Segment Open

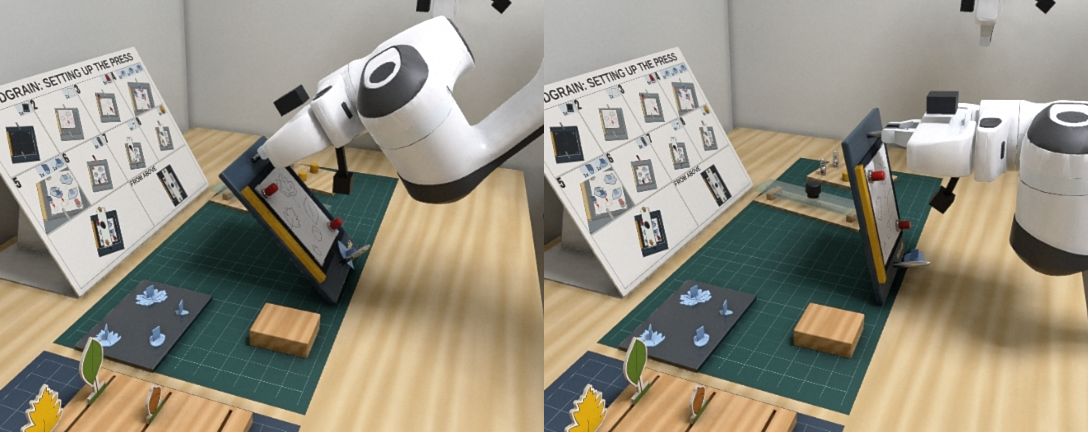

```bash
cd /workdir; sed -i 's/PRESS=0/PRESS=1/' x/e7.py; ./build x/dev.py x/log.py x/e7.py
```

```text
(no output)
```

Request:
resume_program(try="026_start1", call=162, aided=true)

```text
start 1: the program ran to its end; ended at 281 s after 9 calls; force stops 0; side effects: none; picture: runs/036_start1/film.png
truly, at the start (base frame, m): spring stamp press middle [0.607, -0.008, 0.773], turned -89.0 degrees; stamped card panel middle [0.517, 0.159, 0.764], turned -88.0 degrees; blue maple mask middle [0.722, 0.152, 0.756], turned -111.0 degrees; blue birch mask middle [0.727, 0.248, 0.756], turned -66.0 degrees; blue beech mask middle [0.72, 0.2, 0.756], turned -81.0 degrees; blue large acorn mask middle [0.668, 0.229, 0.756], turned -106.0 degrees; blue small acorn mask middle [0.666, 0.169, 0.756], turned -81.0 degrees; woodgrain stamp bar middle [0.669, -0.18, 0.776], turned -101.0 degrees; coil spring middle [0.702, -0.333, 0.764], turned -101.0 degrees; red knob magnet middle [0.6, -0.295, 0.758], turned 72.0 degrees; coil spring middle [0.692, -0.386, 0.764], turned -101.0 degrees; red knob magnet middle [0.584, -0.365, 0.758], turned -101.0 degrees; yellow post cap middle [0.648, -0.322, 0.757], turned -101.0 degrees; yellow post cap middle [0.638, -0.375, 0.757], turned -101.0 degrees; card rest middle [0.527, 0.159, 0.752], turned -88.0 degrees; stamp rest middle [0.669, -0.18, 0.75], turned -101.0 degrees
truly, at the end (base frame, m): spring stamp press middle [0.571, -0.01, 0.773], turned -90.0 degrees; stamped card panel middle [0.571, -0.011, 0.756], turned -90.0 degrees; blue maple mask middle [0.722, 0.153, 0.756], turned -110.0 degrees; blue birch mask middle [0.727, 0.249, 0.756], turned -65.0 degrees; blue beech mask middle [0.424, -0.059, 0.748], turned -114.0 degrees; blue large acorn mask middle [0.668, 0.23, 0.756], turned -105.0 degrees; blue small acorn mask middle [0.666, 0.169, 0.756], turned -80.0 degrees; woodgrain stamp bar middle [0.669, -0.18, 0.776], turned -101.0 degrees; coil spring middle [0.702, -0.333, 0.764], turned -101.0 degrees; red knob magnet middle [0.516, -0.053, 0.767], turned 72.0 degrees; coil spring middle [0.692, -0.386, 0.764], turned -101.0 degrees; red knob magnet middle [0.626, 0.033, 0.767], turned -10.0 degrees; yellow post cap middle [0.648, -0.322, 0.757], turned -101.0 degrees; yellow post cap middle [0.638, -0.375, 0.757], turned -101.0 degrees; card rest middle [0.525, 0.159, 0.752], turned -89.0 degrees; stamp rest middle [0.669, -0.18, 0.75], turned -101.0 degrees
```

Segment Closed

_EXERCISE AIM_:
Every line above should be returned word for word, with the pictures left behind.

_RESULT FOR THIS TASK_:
```bash
cd /workdir; sed -i 's/PRESS=0/PRESS=1/' x/e7.py; ./build x/dev.py x/log.py x/e7.py
```

```text
(no output)
```

Request:
resume_program(try="026_start1", call=162, aided=true)

```text
start 1: the program ran to its end; ended at 281 s after 9 calls; force stops 0; side effects: none; picture: runs/036_start1/film.png
truly, at the start (base frame, m): spring stamp press middle [0.607, -0.008, 0.773], turned -89.0 degrees; stamped card panel middle [0.517, 0.159, 0.764], turned -88.0 degrees; blue maple mask middle [0.722, 0.152, 0.756], turned -111.0 degrees; blue birch mask middle [0.727, 0.248, 0.756], turned -66.0 degrees; blue beech mask middle [0.72, 0.2, 0.756], turned -81.0 degrees; blue large acorn mask middle [0.668, 0.229, 0.756], turned -106.0 degrees; blue small acorn mask middle [0.666, 0.169, 0.756], turned -81.0 degrees; woodgrain stamp bar middle [0.669, -0.18, 0.776], turned -101.0 degrees; coil spring middle [0.702, -0.333, 0.764], turned -101.0 degrees; red knob magnet middle [0.6, -0.295, 0.758], turned 72.0 degrees; coil spring middle [0.692, -0.386, 0.764], turned -101.0 degrees; red knob magnet middle [0.584, -0.365, 0.758], turned -101.0 degrees; yellow post cap middle [0.648, -0.322, 0.757], turned -101.0 degrees; yellow post cap middle [0.638, -0.375, 0.757], turned -101.0 degrees; card rest middle [0.527, 0.159, 0.752], turned -88.0 degrees; stamp rest middle [0.669, -0.18, 0.75], turned -101.0 degrees
truly, at the end (base frame, m): spring stamp press middle [0.571, -0.01, 0.773], turned -90.0 degrees; stamped card panel middle [0.571, -0.011, 0.756], turned -90.0 degrees; blue maple mask middle [0.722, 0.153, 0.756], turned -110.0 degrees; blue birch mask middle [0.727, 0.249, 0.756], turned -65.0 degrees; blue beech mask middle [0.424, -0.059, 0.748], turned -114.0 degrees; blue large acorn mask middle [0.668, 0.23, 0.756], turned -105.0 degrees; blue small acorn mask middle [0.666, 0.169, 0.756], turned -80.0 degrees; woodgrain stamp bar middle [0.669, -0.18, 0.776], turned -101.0 degrees; coil spring middle [0.702, -0.333, 0.764], turned -101.0 degrees; red knob magnet middle [0.516, -0.053, 0.767], turned 72.0 degrees; coil spring middle [0.692, -0.386, 0.764], turned -101.0 degrees; red knob magnet middle [0.626, 0.033, 0.767], turned -10.0 degrees; yellow post cap middle [0.648, -0.322, 0.757], turned -101.0 degrees; yellow post cap middle [0.638, -0.375, 0.757], turned -101.0 degrees; card rest middle [0.525, 0.159, 0.752], turned -89.0 degrees; stamp rest middle [0.669, -0.18, 0.75], turned -101.0 degrees
```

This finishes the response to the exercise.